Of course, counting other people’s blessings for them is seldom a good idea – unless you’re sharing their difficulties as well. Consider the astoundingly thankfulBetsie ten Boom, who, according to her sister Corrie, was even thankful for the fleas which infested their barracks in Ravensbrück concentration camp. Why? Because of Paul’s urging to “Be thankful in all circumstances, for this is God’s will for you who belong to Christ Jesus.” Corrie admits to having been somewhat dubious, until she realized that their contraband Bible and totally forbidden Bible studies were escaping notice because none of the camp staff wanted to go in to inspect the place. God moves in mysterious (and sometimes itchy) ways…
So if Betsie could be grateful even for fleas in a concentration camp, surely we can find things to be grateful for in our own lives! Let us be honest with ourselves. Very few people will not be thankful if they are given an obvious gift, but the world still has an enormous number of basically negative people. I know – I’m a recovering negativeer myself. The problem isn’t that we are all basically pre-haunting Ebenezer Scrooges; the problem is that we don’t recognize most things as gifts. As G. K. Chesterton pointed out, “When we were children we were grateful to those who filled our stockings at Christmas time. Why are we not grateful to God for filling our stockings with legs?”
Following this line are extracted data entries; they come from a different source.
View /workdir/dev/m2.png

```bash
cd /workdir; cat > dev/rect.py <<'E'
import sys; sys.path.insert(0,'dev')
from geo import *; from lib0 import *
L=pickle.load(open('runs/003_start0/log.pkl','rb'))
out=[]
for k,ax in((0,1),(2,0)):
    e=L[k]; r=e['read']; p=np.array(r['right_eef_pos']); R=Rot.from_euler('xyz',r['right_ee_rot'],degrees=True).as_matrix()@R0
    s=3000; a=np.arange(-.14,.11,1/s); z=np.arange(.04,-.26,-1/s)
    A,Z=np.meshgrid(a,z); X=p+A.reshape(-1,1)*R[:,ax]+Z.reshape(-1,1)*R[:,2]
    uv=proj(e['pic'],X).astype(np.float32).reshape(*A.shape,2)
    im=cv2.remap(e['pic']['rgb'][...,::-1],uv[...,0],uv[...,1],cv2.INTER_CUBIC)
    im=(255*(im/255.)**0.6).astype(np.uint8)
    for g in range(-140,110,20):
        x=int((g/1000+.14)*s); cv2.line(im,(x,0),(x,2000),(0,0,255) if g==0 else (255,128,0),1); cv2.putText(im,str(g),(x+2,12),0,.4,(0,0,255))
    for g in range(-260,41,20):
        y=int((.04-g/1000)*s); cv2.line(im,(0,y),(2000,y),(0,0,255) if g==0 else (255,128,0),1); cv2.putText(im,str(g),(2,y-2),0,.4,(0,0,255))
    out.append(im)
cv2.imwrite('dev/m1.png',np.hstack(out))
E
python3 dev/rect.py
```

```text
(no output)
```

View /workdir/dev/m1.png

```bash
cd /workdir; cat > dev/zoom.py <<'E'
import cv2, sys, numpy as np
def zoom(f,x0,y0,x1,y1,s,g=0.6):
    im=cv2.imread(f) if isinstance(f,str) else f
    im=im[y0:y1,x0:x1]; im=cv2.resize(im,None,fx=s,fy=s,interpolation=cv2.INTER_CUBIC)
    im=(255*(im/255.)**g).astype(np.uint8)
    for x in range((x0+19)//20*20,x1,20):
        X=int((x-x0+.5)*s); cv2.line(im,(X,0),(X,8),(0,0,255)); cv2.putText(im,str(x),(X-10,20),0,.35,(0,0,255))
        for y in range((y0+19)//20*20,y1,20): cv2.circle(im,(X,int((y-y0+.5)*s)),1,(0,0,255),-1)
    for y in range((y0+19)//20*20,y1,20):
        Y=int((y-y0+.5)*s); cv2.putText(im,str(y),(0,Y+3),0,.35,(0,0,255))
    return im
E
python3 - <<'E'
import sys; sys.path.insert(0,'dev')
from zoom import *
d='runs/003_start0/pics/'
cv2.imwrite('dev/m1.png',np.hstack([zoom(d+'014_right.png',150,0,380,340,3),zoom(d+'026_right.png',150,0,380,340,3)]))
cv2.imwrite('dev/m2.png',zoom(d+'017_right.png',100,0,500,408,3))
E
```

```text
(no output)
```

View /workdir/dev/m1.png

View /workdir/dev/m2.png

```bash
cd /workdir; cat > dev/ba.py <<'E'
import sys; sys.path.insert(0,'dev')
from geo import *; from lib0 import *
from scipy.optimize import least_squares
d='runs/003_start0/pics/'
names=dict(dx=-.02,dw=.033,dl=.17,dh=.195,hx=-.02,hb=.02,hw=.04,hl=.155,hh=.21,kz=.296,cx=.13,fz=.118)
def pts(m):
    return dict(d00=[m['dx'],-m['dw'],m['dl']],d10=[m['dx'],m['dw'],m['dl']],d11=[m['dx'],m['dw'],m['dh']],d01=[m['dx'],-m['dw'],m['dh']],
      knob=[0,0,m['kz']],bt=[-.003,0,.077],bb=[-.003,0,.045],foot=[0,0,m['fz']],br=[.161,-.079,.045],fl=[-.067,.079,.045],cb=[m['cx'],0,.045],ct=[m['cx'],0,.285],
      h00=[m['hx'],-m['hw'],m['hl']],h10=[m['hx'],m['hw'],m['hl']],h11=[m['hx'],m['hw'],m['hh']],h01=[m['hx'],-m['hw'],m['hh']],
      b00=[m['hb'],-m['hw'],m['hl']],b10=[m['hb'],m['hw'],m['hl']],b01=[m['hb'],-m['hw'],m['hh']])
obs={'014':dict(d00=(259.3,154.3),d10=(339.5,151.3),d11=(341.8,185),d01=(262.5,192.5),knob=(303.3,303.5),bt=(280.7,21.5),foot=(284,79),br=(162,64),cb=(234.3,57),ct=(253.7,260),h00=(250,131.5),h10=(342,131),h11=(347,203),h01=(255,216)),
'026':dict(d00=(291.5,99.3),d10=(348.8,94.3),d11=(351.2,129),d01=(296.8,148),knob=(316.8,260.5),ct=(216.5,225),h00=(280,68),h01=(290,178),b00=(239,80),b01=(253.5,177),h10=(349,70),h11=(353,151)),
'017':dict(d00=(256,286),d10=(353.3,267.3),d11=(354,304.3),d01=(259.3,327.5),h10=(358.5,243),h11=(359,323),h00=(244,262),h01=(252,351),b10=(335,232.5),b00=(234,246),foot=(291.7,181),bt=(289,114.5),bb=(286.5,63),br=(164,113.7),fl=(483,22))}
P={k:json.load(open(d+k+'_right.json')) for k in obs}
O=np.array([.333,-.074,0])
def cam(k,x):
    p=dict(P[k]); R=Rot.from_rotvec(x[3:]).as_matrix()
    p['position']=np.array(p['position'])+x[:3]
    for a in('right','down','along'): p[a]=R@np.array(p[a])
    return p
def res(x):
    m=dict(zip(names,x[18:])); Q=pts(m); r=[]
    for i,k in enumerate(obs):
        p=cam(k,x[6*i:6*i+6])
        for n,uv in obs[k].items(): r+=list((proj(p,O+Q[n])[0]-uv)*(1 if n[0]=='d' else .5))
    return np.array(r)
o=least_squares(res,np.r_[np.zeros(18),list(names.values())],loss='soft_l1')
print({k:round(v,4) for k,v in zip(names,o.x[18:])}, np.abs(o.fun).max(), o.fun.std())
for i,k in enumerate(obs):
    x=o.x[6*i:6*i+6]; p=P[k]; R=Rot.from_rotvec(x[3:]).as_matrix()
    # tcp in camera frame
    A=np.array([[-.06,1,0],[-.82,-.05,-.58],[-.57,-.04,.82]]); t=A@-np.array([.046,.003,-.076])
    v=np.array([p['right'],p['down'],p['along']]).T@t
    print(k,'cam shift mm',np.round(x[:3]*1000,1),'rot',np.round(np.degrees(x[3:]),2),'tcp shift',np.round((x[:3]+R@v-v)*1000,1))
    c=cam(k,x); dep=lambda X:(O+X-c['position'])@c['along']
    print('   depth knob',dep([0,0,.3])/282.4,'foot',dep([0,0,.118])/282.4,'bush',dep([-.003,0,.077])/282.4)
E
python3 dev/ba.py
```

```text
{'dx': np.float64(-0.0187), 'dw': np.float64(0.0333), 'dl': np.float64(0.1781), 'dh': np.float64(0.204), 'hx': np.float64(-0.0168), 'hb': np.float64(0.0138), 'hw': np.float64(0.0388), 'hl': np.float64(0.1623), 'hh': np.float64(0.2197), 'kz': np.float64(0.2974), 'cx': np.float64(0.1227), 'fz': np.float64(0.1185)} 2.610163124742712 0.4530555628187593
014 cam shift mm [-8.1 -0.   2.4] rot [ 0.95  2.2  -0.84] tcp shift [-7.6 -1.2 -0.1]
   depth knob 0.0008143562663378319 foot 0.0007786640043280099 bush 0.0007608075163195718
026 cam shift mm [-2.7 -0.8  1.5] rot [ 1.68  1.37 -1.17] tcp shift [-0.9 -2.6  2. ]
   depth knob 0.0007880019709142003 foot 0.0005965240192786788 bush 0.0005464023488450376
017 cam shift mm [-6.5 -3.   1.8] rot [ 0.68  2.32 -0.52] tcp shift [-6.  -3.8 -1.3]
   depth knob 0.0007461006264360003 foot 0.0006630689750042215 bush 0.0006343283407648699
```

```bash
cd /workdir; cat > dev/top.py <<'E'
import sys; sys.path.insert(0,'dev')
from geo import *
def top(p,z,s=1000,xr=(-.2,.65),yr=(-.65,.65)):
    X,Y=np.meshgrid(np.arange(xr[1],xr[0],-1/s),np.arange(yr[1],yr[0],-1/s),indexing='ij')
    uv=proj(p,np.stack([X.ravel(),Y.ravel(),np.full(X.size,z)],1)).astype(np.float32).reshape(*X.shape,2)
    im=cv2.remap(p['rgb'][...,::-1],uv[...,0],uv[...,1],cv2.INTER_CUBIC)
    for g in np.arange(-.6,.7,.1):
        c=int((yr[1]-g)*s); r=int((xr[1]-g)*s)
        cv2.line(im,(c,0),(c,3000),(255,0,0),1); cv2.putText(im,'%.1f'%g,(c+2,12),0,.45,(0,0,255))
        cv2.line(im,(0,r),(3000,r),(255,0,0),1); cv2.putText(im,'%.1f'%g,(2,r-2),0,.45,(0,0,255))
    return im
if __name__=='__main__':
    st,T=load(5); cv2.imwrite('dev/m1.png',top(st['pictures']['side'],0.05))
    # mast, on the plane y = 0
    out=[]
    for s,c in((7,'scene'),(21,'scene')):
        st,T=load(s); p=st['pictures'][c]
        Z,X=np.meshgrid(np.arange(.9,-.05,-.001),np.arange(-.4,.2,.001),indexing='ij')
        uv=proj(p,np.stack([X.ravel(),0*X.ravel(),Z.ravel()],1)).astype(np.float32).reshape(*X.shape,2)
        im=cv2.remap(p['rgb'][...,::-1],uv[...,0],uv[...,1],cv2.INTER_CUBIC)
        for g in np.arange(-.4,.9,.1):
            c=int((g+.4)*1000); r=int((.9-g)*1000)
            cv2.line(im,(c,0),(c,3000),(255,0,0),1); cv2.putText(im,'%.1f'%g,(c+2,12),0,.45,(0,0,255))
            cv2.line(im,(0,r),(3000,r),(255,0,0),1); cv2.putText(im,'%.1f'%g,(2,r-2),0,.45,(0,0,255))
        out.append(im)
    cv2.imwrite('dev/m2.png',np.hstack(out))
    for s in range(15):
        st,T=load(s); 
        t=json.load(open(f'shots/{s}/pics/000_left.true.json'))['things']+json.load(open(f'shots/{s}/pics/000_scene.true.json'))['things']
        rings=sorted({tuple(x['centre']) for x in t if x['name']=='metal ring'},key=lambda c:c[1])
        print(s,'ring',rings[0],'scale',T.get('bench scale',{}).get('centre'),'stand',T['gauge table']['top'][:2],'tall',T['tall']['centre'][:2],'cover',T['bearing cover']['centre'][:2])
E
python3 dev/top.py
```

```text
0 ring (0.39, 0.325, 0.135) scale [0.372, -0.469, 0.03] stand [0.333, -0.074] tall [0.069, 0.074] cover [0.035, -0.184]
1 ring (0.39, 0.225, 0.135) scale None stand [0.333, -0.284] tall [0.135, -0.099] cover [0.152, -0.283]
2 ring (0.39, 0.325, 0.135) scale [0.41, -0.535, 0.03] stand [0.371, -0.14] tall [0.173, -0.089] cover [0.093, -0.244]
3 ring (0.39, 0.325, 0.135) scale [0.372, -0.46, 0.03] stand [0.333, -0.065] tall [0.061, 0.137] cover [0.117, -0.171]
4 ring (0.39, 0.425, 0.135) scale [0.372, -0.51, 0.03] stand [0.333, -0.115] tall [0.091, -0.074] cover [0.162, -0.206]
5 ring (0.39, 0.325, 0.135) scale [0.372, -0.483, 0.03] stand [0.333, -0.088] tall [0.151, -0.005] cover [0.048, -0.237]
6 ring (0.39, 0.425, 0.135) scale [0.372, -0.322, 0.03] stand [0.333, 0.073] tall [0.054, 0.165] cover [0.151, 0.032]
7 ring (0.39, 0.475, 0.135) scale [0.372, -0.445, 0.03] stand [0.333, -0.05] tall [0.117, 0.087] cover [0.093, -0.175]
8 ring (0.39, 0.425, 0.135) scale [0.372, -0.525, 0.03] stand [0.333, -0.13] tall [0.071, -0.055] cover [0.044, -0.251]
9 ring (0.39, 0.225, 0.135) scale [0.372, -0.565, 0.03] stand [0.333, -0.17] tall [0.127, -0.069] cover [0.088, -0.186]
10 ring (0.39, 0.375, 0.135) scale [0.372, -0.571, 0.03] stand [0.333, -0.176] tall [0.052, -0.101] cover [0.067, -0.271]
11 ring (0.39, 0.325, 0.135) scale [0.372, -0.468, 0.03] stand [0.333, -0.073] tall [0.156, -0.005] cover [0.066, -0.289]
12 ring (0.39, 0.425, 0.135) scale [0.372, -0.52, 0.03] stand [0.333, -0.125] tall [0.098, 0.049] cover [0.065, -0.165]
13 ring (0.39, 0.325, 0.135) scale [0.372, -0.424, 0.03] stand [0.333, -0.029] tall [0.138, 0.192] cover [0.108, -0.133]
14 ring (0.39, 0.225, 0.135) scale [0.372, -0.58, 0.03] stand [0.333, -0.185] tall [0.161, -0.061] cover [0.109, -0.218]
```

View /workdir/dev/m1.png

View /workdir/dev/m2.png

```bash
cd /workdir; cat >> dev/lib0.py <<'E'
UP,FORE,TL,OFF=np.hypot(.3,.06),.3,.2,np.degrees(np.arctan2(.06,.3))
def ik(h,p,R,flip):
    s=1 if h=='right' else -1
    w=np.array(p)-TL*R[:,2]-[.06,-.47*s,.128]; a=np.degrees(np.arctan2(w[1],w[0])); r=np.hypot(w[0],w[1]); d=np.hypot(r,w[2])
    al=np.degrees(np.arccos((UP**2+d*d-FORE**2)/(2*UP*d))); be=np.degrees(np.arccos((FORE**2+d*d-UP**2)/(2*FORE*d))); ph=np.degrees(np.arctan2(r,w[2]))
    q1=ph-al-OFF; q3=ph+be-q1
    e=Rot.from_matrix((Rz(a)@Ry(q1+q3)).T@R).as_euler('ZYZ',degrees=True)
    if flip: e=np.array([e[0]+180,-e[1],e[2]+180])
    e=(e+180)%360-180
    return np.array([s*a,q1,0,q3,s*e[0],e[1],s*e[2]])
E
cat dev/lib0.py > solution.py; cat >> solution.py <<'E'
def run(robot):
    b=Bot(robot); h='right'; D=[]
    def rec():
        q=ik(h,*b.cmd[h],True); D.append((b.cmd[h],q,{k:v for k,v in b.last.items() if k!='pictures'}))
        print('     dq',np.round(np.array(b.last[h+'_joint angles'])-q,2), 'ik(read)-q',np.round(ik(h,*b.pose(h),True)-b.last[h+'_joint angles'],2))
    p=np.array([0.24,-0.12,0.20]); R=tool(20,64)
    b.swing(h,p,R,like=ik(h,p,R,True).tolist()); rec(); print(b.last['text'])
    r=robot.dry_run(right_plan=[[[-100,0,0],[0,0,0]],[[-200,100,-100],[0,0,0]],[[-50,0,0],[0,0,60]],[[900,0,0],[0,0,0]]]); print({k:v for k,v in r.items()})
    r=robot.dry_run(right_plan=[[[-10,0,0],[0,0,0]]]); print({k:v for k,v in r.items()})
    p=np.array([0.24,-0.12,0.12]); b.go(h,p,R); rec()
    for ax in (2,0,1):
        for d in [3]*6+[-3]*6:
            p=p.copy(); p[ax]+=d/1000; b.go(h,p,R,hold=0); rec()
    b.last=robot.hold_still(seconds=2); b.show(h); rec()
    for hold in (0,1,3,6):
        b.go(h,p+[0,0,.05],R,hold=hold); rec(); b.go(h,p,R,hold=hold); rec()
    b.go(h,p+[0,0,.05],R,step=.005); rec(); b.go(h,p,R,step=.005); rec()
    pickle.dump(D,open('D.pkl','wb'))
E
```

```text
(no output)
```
You may answer, because we don’t all believe in God. And perhaps you don’t, but it is still necessary for you to be grateful, even if you find yourself in the somewhat awkward position of being full of undirected thanks. Because people who are not grateful, who are never thankful for all the good things in their life but take them all for granted and focus only on the shortcomings and lacks – these people do not have good lives.
I don’t mean to suggest that if you expect bad, bad happens, and if you expect good, good happens. Your attitude isn’t in complete control of what happens to you, but it does control how you experience what happens to you. Life is a mix of good and bad for everyone. What matters is what you focus on and what you skate over. Beauty isn’t the only thing in the eye of the beholder.
Two years ago, 689,000 Facebook guinea-pigs users were subjected to an experiment: if what they saw on Facebook was filtered to skew more positive or more negative, would what they wrote move in the same direction? Answer: yes. There is quite a bit of controversy about this – not least the ethics of experimenting on people’s emotional balance without their permission, or, indeed, knowledge – but it raises an interesting point.
So be grateful. Not just for the obvious things, but for the unlikely ones, the ones that aren’t immediately recognizable; the ones that fade into the background of your life, the blessings that are too big to notice. Because there’s a reason why the word “ungrateful” is so often followed by the word “wretch”.
As with so many things in life, gratitude is easier if you get in the habit of it. The Caped Gooseberry and I finish each day tucked up in bed thanking God for the good things of the day. It’s something the Caped Gooseberry started in the earliest days of our marriage, and we’ve made it a habit. It works for us, and it makes sure that at least once each day, we focus on seeing the good. Even the worst day, when reviewed in memory, proves to have hidden pockets of blessings for which to be thankful.
And happily, there is no statute of limitations on gratitude! You can be thankful for the same thing(s) for years; you can be thankful for something you just remembered from years ago. There’s no correct technique to worry about, just have at it! But if you’ve forgotten how to be grateful, take a course of Pollyanna.